The symbols, they are not your friends
There are reasons to prefer Clinton to Obama. There are easily arguable reasons to be angry that Clinton is not presently likely to be a Presidential candidate in the general election. You can even make a case for not voting for Barack Obama. You can make an even better case for not voting at all.
But there are a few moderately popular reasons for preferring Clinton to Obama that disturb me. A variant of one of these is present in this post at The Confluence.
One of the most die-hard of these right-wing frames is that liberals “hate America.” Why in the world would conservatives think that, we liberals wonder? We love America. We love America so much that we want her to have the best government possible. Can’t these idiotic conservative buttheads understand the difference between hating America and hating America’s government and policies?
Well, maybe they can’t. And maybe…it’s partially our fault, because we do things like this.
You see, we liberals don’t choose our symbols wisely. If we are upset with the government, we should not burn a flag. The flag is not Democratic, Republican or Rosicrucian. It is simply a symbol of America itself. Why would we burn a symbol of America…if we don’t hate America?
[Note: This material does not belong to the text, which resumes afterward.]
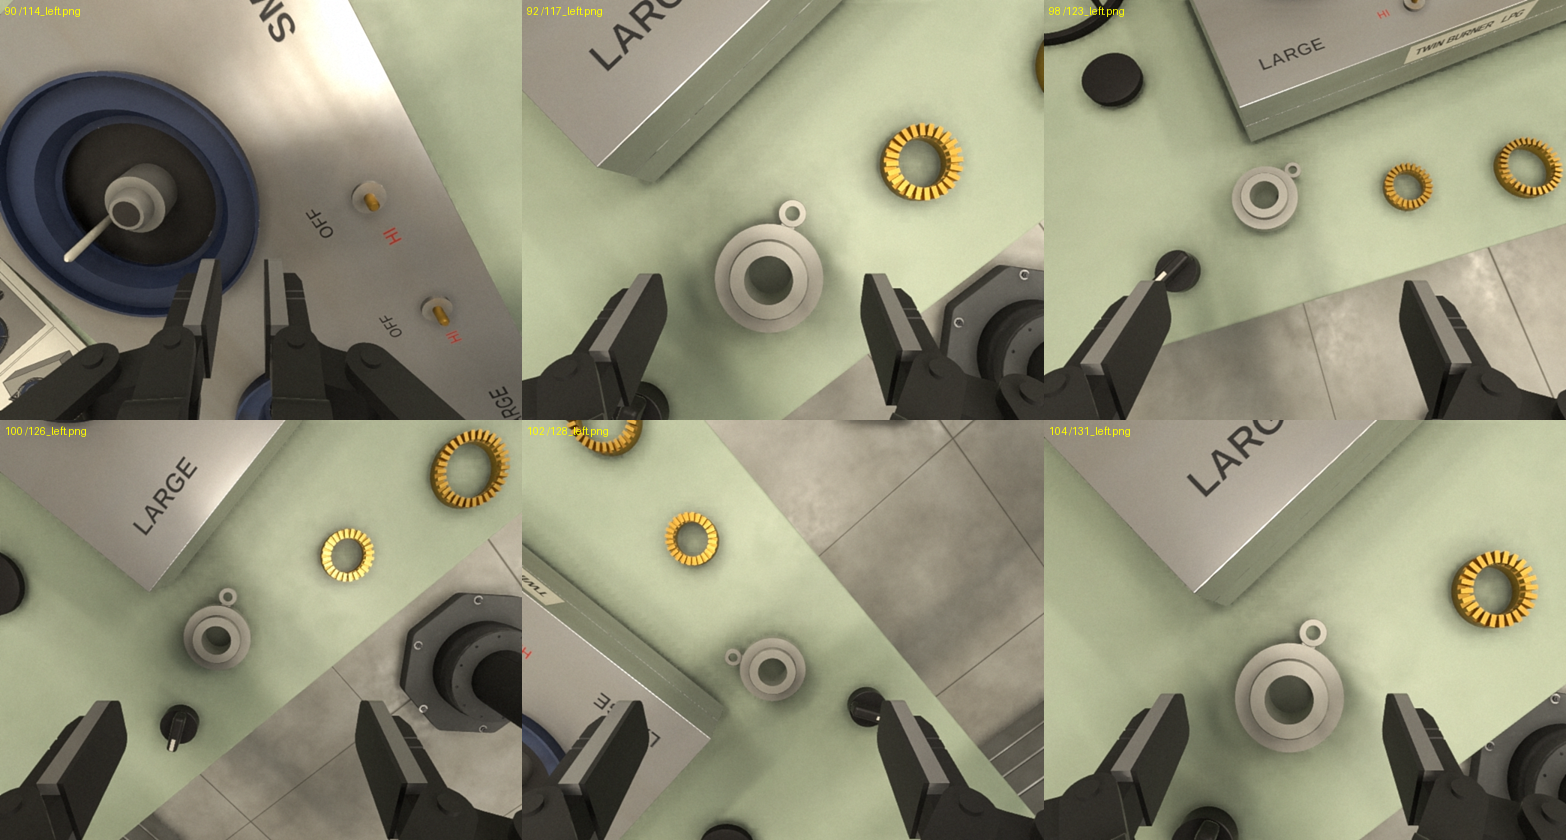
Now, who is the idiot - the one that draws simple conclusions from symbolic acts, or the one that doesn’t understand what conclusions will be drawn from these very same acts?
No one understands the power of framing and symbols better than Hillary Clinton, who was re-elected in 2006 with 67% of the popular vote. Senator Clinton took a lot of flak from self-professed “progressives” because she co-sponsored a bill to make it illegal, in certain circumstances, to burn the flag.
(And later: "Burning the flag is like burning the Constitution." Aren't limits on political expression---and deeds like flag-burning are political deeds---kind of like burning the Constitution? Even a little bit? In theory?)
I'm sure readers here can see that there's lots of objections to be made about that passage. If I had the energy, I could do a sentence-by-sentence deconstruction of it, but you'd all get bored, as would I. But I think that the objection that is most salient to Corrente readers is this:
If anything, the US cultural overvaluation of symbols is why the Reagan Revolution managed to stick.
Why would you celebrate a trait and praise Clinton for---let's face it---pandering like any politician to a characteristic that allows people to be classified by how much they're willing to suck up to the powerful? Because that's what flags ultimately represent: they are symbols of the state. And who presently owns the state?
That is one of the ways by which propaganda allows the Reagan Revolution to have such a lasting effect on American culture.
So why would you (as people regularly do in Confluence comments) blame Michelle Obama for having a "chip" on her shoulder? If truly love and loyalty for the symbols of the powerful is a characteristic of the working class, why would you celebrate that characteristic, and why would you hold Obama's associates to blame for what is by all reasonable lights a responsible reaction?
Yes, yes, national symbol, unifying (???) force, etc, etc, etc. After this campaign I've come to appreciate Hillary more than I used to (but that isn't saying much about US politicians), and I developed no particular love for Obama by comparison. But a flag-burning amendment is pandering, is tantamount to burning the Constitution in its best and most vulnerable parts, and is above all in the service of the right.
This part of PUMAism is by far the most obviously reactionary. It responds to a resentment of the working class by Whole Foods Nation with a celebration of exactly the things that Obama supporters might actually be right about, without contributing to a critique of the parts that are wrong.
While I occasionally like to throw cold water on the idea of Canada as USlib paradise, it's just this sort of thing that makes me glad I'm a Canuck. For all his faults, Pierre Trudeau was right about this one, historically right. I've lately inched over to the point where I am starting to appreciate the hereditary monarchy and their pop icon vice-regents. I'm mean, it's a horrifying anachronism and in terrible taste, but it serves its purpose.